Es por estos niños y niñas, y por todos los demás refugiados, solicitantes de asilo y migrantes que continúan atrapados en las islas griegas, por lo que me siento obligado a dirigirles esta carta hoy.
Los niños no son los únicos que son vulnerables. Personas que sobrevivieron a la tortura están obligadas a compartir tiendas de campaña con completos extraños durante meses. Supervivientes de violencia sexual confiesan a nuestro equipo en Vathy, en la isla de Samos, que les da miedo usar los baños por la noche. Hemos identificado a estas personas, pero muchas de ellas no son consideradas vulnerables por las autoridades griegas, por lo que sus necesidades desaparecen en las grietas de laberínticos procedimientos administrativos.
En 2016, ustedes decidieron que confinar a las personas en las islas del Egeo era una medida necesaria y temporal. Les advertimos sobre las consecuencias humanitarias de su acuerdo con Turquía. Incluso dejamos de aceptar fondos de los Estados miembros de la Unión Europea a modo de protesta. Hoy vemos el resultado de la decisión que ustedes tomaron: un estado crónico de emergencia y un ciclo endémico de sufrimiento humano.
En los últimos cuatro años, la situación humanitaria no ha hecho sino empeorar. Solo en los últimos tres meses han muerto una mujer, un niño y un bebé de 9 meses por las condiciones peligrosas y terribles de Moria y por la falta de una atención adecuada.
Buscaban seguridad en Europa y encontraron la muerte en un centro de recepción europeo.
La situación es comparable a lo que vemos en otras partes del mundo afectadas por desastres naturales o en zonas de guerra. Es escandaloso ver estas condiciones en Europa, un continente supuestamente seguro, y ser conscientes de que son el resultado de elecciones políticas deliberadas.
En lugar de reconocer el coste humano de su enfoque, continúan pidiendo una implementación más enérgica del acuerdo UE-Turquía. Incluso consideran medidas más duras, como los planes anunciados recientemente por el Gobierno griego para convertir los ‘hotsposts’ en centros de detención masiva y acelerar las deportaciones.
Detened esta locura.
Tras estos cuatro años, debe resultarles evidente que las políticas que intentan disuadir a quienes tratan de llegar a Europa solo provocarán más muertes y sufrimiento.

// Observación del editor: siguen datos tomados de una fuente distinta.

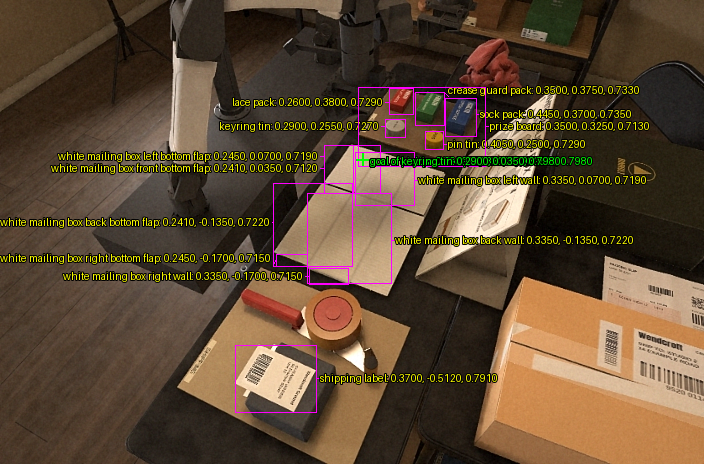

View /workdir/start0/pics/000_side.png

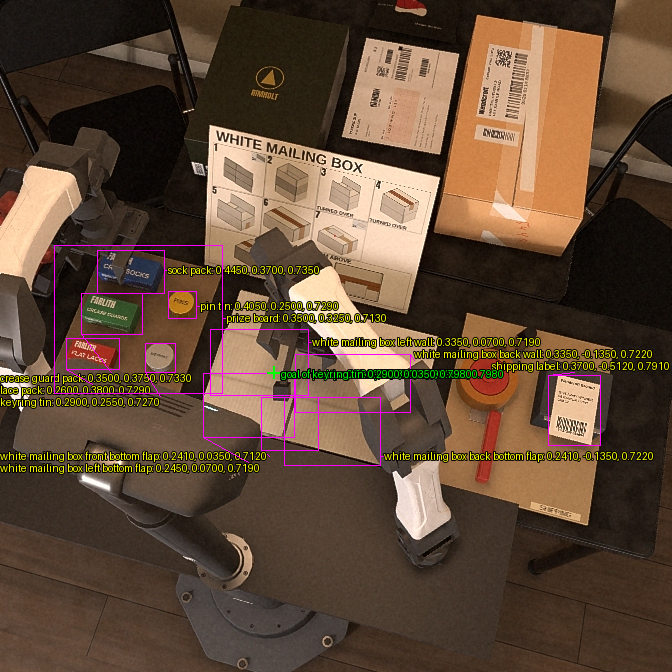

Desde la situación caótica que han creado en el Mediterráneo y el dramático ciclo de intercepción en el mar, tortura y detención arbitraria en Libia, hasta las violentas devoluciones en los Balcanes, donde miles de personas viven en condiciones inhumanas a las puertas del invierno, el daño que estas políticas están produciendo es inconmensurable. Y las mismas medidas de rechazo, contención, detención arbitraria, discriminación y abuso se están reproduciendo cada vez más a una escala mundial.
Ningún argumento político puede justificar medidas que causen daño de forma deliberada y consciente –y les hemos advertido reiteradamente de que estas políticas lo hacen–. Dejen de ignorarlo; dejen de fingir que no lo hacen.
Como médico que representa a una organización humanitaria, me indigna ver cómo han justificado y normalizado este sufrimiento, como si fuera un precio aceptable para mantener a la mayor cantidad posible de personas fuera de Europa.
Esta flagrante deshumanización es inaceptable. No importa qué asistencia brindemos a nuestros pacientes; después tenemos que enviarlos de vuelta a las mismas condiciones que los están enfermando, condiciones que ustedes han creado de forma premeditada.
Es poco lo que nuestros equipos pueden hacer para detener este ciclo de sufrimiento: no tenemos tratamiento para ello.
Está en sus manos. Deben encontrar la voluntad política para actuar y deben hacerlo ahora.
Esta tragedia humana debe concluir.
  • Detened este castigo colectivo e intencionado de personas que buscan seguridad en Europa.
  • Evacuad urgentemente a los más vulnerables desde estos centros a un alojamiento seguro en otros Estados europeos.
  • Poned fin a la política de contención.
  • Romped, de una vez por todas, el ciclo del sufrimiento en las islas griegas.